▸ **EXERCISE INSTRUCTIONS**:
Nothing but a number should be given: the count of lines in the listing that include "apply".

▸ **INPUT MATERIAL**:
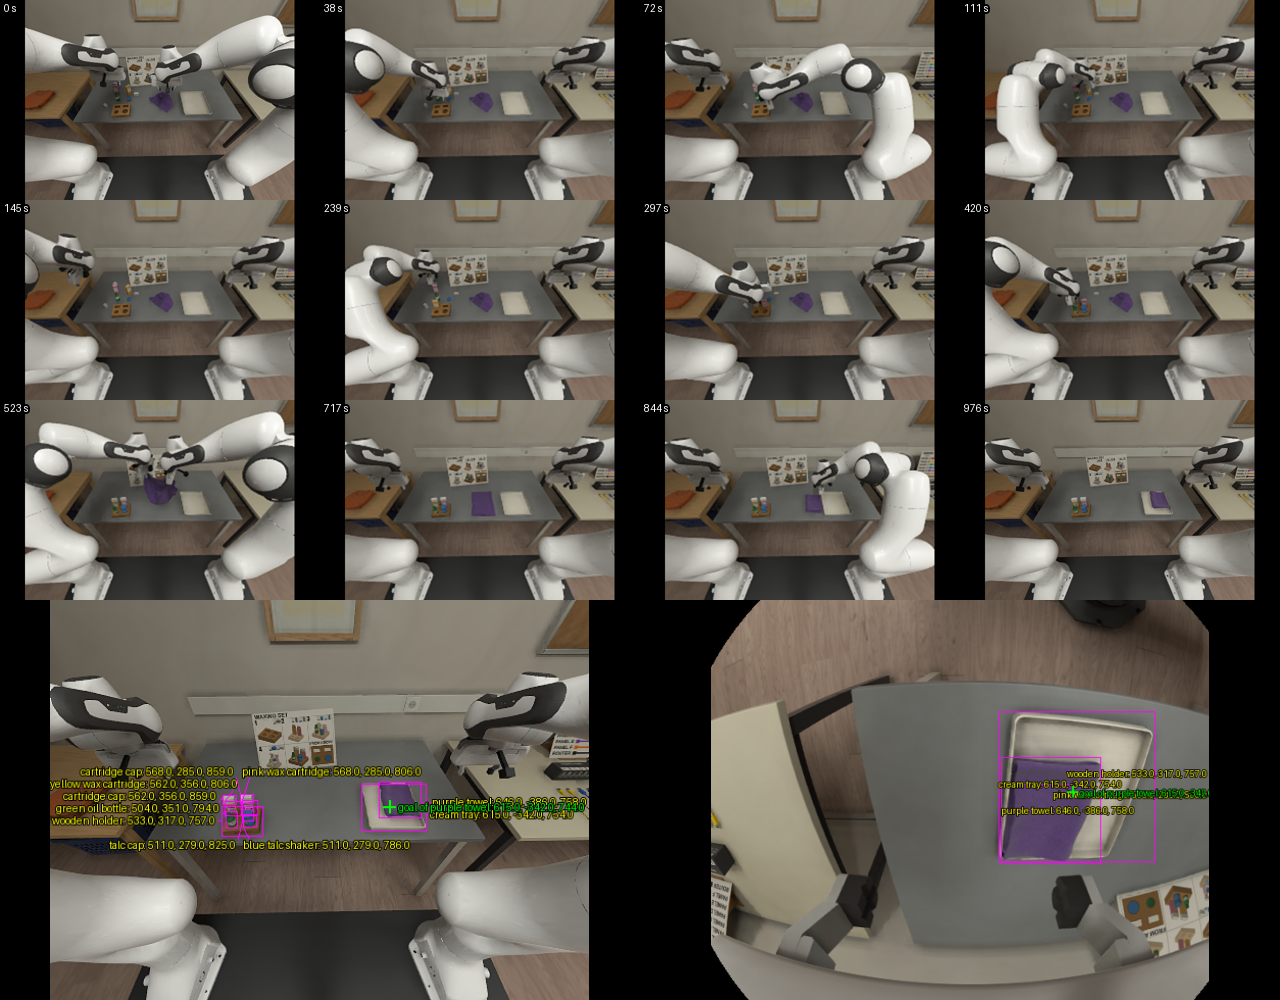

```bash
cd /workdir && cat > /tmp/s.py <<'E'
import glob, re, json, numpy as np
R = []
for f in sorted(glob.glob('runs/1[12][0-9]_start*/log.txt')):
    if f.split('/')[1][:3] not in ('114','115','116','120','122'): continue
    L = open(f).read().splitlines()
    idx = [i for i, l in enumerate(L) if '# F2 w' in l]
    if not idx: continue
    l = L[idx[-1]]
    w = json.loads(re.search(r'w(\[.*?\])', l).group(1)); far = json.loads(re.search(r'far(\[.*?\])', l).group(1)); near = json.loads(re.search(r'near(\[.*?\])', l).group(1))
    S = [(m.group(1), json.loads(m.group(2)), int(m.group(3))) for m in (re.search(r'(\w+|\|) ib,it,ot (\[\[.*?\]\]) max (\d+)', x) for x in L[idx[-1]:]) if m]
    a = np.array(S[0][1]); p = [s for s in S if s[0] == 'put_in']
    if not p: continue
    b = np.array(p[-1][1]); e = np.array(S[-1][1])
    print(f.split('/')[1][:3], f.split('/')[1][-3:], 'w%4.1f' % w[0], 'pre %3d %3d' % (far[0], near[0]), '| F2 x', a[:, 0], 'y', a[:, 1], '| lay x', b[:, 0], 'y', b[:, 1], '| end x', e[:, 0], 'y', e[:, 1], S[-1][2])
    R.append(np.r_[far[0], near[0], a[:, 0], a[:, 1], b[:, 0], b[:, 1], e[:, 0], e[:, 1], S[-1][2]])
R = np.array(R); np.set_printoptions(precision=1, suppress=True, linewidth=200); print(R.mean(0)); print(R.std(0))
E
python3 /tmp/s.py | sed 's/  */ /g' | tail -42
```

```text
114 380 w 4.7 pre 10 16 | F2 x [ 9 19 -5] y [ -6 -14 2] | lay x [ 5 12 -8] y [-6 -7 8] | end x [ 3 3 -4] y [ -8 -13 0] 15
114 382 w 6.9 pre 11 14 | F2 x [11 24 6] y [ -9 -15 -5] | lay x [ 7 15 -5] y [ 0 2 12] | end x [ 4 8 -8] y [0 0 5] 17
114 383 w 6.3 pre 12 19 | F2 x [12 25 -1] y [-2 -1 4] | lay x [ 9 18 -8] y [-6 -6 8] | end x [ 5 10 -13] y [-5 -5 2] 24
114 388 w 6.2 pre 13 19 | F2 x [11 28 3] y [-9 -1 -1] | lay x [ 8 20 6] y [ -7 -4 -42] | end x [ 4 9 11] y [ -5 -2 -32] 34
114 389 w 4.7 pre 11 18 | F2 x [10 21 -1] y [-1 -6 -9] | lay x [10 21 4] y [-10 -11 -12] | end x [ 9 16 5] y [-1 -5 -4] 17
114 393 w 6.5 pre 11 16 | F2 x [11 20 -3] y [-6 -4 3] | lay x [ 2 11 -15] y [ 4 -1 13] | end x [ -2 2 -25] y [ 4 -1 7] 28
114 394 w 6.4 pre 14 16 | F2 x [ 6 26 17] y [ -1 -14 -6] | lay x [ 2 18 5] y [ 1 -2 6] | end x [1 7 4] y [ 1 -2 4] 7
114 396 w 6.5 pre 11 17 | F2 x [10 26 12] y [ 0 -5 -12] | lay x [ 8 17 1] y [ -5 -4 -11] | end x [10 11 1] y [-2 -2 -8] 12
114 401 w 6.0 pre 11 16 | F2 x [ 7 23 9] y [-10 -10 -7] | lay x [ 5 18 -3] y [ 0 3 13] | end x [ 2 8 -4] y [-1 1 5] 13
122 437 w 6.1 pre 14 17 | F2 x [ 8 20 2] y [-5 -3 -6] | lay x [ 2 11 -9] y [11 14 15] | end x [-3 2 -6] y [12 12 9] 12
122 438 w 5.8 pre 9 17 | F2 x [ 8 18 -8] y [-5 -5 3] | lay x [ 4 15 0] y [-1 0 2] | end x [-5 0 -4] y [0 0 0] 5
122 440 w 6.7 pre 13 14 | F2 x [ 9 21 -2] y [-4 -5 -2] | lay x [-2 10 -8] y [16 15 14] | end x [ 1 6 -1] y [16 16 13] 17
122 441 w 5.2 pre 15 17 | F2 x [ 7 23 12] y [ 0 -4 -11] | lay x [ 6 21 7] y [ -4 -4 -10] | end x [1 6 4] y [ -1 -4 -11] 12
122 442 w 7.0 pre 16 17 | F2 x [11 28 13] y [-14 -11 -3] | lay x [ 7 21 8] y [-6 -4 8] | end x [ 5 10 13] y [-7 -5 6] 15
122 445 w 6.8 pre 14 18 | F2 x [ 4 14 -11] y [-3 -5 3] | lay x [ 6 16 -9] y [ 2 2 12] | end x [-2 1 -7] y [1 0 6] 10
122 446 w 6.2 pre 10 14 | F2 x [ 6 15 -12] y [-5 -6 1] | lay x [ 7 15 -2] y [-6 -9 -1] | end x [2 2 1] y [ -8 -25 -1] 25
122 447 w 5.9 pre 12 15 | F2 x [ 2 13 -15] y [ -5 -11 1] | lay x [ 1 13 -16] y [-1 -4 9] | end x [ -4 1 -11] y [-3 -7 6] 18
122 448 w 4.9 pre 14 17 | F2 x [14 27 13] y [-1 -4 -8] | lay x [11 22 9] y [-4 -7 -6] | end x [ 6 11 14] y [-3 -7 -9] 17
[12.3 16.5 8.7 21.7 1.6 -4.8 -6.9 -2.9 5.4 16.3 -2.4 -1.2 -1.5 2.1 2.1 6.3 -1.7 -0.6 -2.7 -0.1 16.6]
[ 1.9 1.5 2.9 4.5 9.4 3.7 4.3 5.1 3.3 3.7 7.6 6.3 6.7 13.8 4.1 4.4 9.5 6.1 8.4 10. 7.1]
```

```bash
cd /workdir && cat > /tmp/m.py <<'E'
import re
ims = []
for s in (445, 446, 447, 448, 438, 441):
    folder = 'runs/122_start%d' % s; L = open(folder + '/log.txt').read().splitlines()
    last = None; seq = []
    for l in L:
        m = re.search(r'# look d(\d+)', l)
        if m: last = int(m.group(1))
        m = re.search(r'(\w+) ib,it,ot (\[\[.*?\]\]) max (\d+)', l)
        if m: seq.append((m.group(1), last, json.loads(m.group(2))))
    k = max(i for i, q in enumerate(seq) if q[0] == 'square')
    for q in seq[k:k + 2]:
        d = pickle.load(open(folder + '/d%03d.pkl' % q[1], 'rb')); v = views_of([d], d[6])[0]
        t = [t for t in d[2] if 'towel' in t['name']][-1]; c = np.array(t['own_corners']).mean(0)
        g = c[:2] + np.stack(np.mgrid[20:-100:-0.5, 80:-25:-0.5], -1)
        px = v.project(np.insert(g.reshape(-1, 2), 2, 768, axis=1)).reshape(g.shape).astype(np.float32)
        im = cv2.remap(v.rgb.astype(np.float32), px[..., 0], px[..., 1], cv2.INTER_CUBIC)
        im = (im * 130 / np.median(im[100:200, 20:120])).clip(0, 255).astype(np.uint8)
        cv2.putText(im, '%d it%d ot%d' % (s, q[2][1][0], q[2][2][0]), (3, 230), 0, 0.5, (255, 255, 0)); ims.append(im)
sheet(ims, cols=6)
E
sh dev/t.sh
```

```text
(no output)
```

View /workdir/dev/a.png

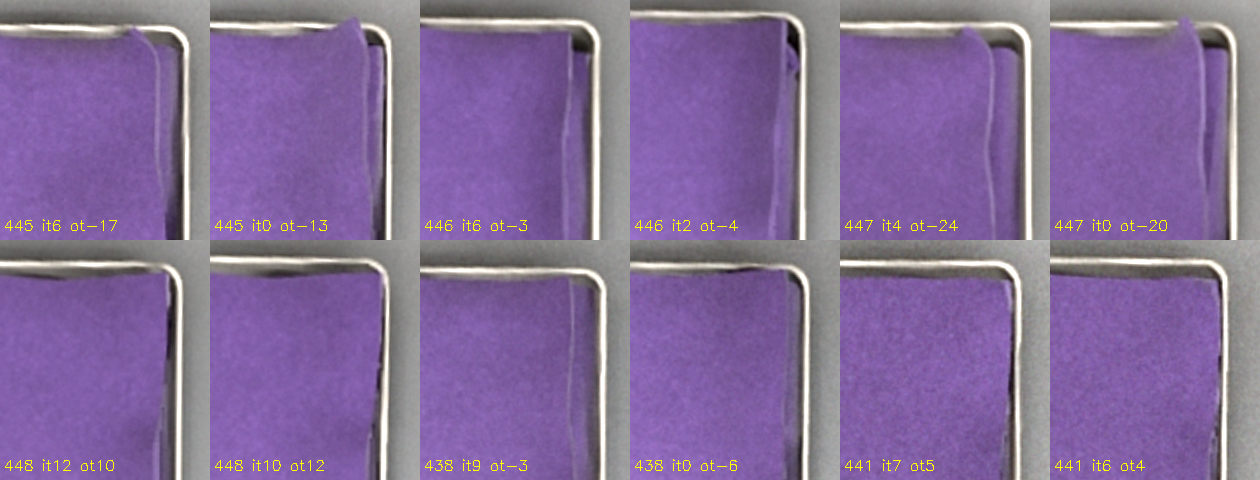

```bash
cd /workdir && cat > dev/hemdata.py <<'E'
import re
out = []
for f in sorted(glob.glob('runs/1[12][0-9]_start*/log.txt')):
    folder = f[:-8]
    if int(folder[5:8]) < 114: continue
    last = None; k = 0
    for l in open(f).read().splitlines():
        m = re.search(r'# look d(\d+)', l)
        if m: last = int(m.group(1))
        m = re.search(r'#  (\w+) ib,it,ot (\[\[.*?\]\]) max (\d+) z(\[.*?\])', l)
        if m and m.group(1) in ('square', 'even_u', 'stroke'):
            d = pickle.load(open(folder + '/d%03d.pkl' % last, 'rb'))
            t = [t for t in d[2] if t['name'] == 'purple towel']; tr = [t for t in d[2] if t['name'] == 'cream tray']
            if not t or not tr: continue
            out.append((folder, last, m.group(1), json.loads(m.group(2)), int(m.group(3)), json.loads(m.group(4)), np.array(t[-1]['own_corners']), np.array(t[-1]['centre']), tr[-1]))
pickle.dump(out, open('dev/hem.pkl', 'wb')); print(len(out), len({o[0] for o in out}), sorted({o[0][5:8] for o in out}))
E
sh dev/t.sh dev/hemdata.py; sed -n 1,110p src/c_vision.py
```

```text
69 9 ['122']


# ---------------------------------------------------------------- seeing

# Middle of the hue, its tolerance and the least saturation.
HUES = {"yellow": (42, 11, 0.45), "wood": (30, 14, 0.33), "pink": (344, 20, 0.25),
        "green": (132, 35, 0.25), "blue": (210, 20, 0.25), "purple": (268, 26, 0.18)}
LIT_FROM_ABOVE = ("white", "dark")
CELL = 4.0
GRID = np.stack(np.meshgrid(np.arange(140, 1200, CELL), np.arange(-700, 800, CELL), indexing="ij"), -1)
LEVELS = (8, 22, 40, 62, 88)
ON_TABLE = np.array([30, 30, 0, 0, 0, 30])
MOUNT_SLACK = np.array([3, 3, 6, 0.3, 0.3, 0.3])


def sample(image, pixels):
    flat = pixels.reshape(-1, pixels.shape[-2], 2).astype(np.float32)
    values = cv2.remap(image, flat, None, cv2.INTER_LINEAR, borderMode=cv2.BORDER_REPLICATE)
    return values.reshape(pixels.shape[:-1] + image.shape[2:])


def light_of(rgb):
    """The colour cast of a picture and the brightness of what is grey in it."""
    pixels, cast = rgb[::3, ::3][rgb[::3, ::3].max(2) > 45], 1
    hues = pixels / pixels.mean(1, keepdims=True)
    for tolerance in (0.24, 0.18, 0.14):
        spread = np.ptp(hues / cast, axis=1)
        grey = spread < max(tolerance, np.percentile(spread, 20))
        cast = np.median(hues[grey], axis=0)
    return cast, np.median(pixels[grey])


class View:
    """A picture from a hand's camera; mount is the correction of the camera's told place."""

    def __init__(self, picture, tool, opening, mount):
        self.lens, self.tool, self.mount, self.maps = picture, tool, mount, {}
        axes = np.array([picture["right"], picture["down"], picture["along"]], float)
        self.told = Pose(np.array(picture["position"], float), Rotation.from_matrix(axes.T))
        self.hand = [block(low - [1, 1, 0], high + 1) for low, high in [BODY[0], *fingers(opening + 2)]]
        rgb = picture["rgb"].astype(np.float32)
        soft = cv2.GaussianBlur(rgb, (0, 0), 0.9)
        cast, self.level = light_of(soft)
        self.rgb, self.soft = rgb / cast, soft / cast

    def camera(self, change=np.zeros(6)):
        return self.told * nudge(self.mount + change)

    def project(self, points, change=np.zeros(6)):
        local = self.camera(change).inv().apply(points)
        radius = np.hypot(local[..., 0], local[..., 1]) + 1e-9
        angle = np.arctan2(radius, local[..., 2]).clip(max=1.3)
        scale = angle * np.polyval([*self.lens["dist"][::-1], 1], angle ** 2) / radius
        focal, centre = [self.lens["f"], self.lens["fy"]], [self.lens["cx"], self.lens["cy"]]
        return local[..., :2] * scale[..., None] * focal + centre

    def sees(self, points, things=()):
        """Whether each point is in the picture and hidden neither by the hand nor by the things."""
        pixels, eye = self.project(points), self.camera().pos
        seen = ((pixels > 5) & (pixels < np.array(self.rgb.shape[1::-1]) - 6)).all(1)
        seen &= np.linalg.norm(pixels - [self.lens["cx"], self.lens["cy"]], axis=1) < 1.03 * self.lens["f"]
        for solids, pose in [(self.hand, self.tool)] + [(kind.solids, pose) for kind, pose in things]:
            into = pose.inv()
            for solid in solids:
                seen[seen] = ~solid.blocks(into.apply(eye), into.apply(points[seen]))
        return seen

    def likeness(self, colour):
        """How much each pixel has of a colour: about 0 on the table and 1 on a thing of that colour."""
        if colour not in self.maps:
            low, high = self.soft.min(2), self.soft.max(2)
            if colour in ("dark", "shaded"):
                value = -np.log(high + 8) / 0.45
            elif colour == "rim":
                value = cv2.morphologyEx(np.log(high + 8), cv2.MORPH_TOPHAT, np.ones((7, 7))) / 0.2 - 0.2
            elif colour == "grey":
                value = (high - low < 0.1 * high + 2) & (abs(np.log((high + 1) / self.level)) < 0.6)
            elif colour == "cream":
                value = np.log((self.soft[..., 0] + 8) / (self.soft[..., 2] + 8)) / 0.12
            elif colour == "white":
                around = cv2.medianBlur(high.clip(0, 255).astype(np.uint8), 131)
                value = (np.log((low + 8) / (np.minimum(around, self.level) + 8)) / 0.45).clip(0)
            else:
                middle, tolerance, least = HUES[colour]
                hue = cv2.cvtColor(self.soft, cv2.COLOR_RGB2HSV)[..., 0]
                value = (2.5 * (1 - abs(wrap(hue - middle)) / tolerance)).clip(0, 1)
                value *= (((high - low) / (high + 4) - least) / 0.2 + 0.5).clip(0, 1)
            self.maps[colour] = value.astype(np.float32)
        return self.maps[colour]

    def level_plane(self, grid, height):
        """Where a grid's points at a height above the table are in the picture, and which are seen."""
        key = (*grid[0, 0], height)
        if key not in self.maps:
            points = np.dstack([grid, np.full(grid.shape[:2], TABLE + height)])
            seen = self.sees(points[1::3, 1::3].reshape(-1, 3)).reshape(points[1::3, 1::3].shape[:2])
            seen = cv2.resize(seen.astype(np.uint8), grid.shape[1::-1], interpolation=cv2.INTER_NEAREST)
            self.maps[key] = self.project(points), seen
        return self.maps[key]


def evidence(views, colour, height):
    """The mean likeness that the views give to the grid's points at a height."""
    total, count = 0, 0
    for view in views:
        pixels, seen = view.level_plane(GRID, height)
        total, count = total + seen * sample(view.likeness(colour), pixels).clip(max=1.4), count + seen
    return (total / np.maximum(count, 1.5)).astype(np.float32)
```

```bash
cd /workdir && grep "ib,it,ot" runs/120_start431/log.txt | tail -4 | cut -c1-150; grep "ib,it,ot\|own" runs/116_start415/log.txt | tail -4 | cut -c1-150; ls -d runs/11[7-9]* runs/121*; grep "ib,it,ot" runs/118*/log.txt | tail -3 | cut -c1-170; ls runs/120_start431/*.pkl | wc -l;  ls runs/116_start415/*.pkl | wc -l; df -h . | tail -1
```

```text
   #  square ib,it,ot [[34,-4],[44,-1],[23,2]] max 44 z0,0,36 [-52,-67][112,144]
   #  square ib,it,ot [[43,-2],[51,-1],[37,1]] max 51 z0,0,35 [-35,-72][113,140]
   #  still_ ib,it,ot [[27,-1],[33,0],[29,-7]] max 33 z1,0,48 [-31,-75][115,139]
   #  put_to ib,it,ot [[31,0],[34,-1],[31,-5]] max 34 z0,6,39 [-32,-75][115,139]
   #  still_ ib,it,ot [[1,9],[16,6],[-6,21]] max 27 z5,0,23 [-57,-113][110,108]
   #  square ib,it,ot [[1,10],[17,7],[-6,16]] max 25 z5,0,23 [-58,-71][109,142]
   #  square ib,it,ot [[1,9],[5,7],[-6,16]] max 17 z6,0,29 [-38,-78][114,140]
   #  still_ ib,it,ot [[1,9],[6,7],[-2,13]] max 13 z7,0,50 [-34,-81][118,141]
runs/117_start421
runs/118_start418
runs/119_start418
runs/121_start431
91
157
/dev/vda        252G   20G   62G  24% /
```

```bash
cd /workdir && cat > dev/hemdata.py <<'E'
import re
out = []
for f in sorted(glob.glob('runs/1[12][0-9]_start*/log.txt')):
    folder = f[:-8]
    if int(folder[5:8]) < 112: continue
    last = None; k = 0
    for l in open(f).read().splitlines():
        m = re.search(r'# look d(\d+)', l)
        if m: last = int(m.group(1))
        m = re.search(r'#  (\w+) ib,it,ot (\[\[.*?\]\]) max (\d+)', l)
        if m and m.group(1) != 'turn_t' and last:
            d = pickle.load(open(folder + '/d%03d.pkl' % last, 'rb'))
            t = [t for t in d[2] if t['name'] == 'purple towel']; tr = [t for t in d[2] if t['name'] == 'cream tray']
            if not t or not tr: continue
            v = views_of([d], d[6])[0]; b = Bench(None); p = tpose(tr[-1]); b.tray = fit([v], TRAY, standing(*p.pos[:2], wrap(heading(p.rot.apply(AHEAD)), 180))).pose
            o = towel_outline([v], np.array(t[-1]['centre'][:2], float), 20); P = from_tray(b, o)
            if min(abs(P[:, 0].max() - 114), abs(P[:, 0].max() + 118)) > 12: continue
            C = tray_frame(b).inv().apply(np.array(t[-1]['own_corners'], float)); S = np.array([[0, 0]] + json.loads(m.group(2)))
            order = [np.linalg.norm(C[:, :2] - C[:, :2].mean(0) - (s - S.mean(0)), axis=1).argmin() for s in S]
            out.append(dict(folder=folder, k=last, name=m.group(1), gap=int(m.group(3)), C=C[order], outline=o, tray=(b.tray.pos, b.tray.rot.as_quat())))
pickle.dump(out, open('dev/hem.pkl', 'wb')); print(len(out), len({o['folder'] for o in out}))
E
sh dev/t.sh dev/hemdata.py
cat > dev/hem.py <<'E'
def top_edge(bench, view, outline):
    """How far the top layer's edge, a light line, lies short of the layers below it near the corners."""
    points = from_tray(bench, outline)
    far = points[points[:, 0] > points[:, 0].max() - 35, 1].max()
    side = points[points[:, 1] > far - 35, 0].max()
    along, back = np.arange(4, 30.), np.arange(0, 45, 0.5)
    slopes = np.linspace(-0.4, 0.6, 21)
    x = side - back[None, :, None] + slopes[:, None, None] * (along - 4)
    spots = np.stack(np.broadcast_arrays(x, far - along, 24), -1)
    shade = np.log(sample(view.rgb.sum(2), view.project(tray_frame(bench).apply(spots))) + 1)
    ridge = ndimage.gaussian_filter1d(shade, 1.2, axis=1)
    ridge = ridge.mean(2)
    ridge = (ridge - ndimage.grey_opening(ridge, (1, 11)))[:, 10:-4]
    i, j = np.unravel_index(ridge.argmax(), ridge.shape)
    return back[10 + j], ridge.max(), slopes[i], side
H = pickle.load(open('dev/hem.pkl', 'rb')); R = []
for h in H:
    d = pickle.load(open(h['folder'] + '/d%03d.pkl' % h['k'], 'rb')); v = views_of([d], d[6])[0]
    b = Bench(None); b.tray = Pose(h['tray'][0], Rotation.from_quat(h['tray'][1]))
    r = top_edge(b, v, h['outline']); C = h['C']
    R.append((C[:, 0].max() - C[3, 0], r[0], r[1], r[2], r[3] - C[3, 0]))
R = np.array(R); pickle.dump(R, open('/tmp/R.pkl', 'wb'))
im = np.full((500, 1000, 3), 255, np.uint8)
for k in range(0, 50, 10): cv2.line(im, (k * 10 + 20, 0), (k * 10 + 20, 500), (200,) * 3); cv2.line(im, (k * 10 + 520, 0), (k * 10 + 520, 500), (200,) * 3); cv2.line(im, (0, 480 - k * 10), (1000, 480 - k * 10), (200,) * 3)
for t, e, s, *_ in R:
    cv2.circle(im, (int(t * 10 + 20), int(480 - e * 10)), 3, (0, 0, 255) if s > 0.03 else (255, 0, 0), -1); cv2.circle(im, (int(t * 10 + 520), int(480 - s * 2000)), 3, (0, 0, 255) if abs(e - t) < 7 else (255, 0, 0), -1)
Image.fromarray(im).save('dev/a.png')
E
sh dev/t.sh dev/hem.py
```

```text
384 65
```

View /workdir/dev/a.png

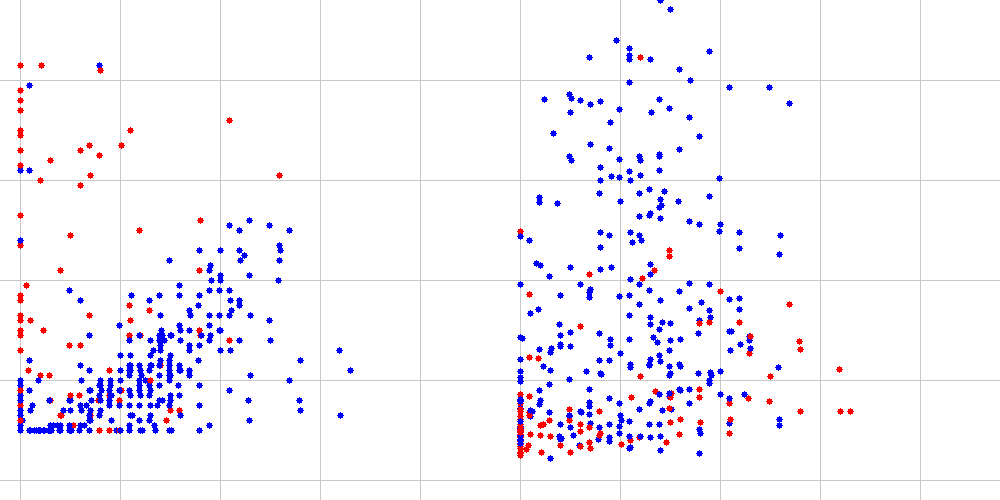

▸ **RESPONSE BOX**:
5